I filed a complaint with the Idaho Bar Association against the attorney representing Robyn for attempting to undermine the medical malpractice case.  The attorney lied before the board during a recorded hearing.  I sent information received from a court reporter verifying his deception during the hearing.  They wrote back, “He properly performed his duties.”

Robyn and I filed a complaint with the Idaho Board of Medicine.  Robyn received a letter on August 21, 2013 that stated the case was open and would be presented to the board and that they would update us every 45-60 days.  We were initially told that the process could take months.  Well, we received a letter dated September 9, 2013 from the Executive Director of the Idaho State Board of Medicine. According to the board, the facts did not warrant formal disciplinary actions and they have closed the matter.

I sent the medical board records that I had and I assumed they requested Garland’s records. Robyn has no record of migraines in her medical history.  The referral from her primary care physician to Garland was for numbing sensations in her limbs.  While at Garland’s office on October 1, 2007, I filled out a document that asked for medical history.  Headaches/migraine headaches was first on the list and I did not check it.  These were just a couple of the documents that conflicted with what Garland wrote in the records. 

I am an educated person. I know how to fill out a document. If Robyn had migraine headaches that lasted all day and had been having them for two months, as Garland added in a letter and the medical records, I would have selected migraine headaches and I am sure her primary care physician would have added that to the referral. 

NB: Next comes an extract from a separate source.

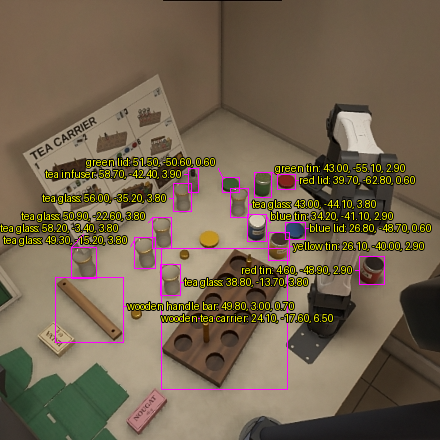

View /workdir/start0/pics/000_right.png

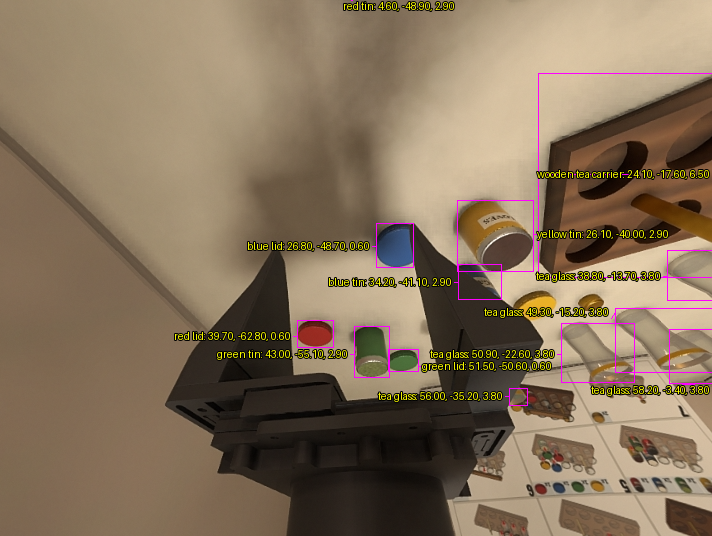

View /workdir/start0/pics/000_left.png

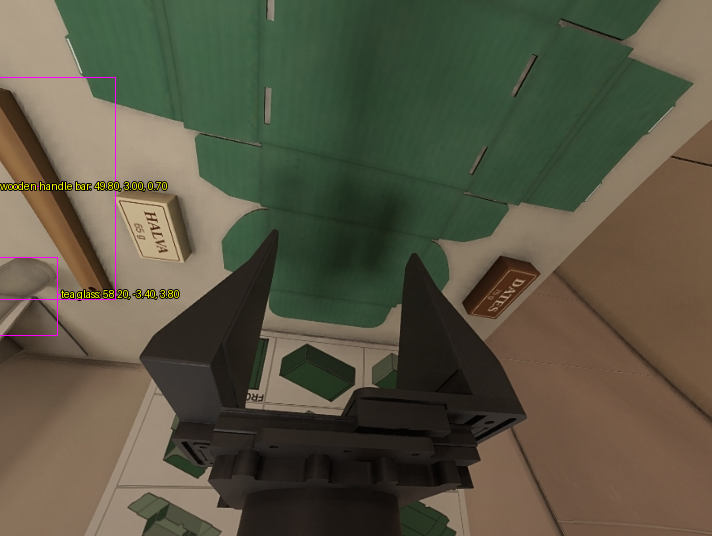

Thus, my reasoning for asking God, “Why do you allow evil people to hurt innocent people?”  I talked to my pastor and he mentioned to me that Habakkuk presented a similar question to God.  I decided to read Habakkuk.  As I read through the book of Habakkuk, God revealed to me that there were Christians among the deception in Idaho.  Not just those who have misrepresented Him and called themselves Godly to deceive others, but Christians have taken part knowing the deception of the evil doers misrepresenting Him.  He also reminded me that His Grace extends to all of His children.  He gives us all the opportunity at repentance because His desire is that none would be lost.  He also reminded me that when Christians do evil towards their sisters and brothers and refuse to repent, He allows that same evil to consume them.

The Lord also had me to come clean regarding the anger hidden in my heart which I denied to myself.  I imagine everyone else saw it, but me.  I had even prayed for these individuals, but it was not heart felt. I was so angry that I was beginning to not recognize myself. I wondered, “How did I get to this point?” Consequently, my anger became a barrier between God and me.  The more I watched the corruption, the angrier I got, and the harder I fought. I soon lost focus of God even though He was near.

With as much corruption and evil in the world it is easy to strike back with like force, but as a Christian God is the source of my strength and the strength of my life and I cannot respond to evil with evil. I know that God does not forsake his own and I trust in that.  I would have lost hope when I was told Robyn was brain-dead, but he stepped in and asked me to trust him and to focus only on him.  If he had not talked and walked me through that, I would not be writing this blog today. 

I have cut the cords to the anger that bound me and God has restored and renewed the hope that had started to dwindle.  I am putting behind the year that I struggled with the enemy-expecting that truth and justice could somehow be accomplished in their courts and sources for recourse.  I am going to follow the route God had already given me.

As I go forward, I am doing as I have in the past, focusing on him, allowing him to talk and walk me through this.  I will post my progress and hopefully and prayerfully, I will complete what God has commissioned real soon and I will be able to share it with all of you.